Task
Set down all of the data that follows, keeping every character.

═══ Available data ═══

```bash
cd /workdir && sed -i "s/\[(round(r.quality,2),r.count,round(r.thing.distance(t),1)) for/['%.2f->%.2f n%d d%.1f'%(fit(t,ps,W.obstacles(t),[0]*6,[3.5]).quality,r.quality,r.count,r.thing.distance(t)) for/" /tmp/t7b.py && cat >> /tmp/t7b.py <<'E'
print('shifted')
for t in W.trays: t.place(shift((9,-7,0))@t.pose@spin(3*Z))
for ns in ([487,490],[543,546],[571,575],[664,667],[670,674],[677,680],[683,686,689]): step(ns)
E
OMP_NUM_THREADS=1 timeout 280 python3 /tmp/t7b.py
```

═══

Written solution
```bash
cd /workdir && sed -i "s/\[(round(r.quality,2),r.count,round(r.thing.distance(t),1)) for/['%.2f->%.2f n%d d%.1f'%(fit(t,ps,W.obstacles(t),[0]*6,[3.5]).quality,r.quality,r.count,r.thing.distance(t)) for/" /tmp/t7b.py && cat >> /tmp/t7b.py <<'E'
print('shifted')
for t in W.trays: t.place(shift((9,-7,0))@t.pose@spin(3*Z))
for ns in ([487,490],[543,546],[571,575],[664,667],[670,674],[677,680],[683,686,689]): step(ns)
E
OMP_NUM_THREADS=1 timeout 280 python3 /tmp/t7b.py
```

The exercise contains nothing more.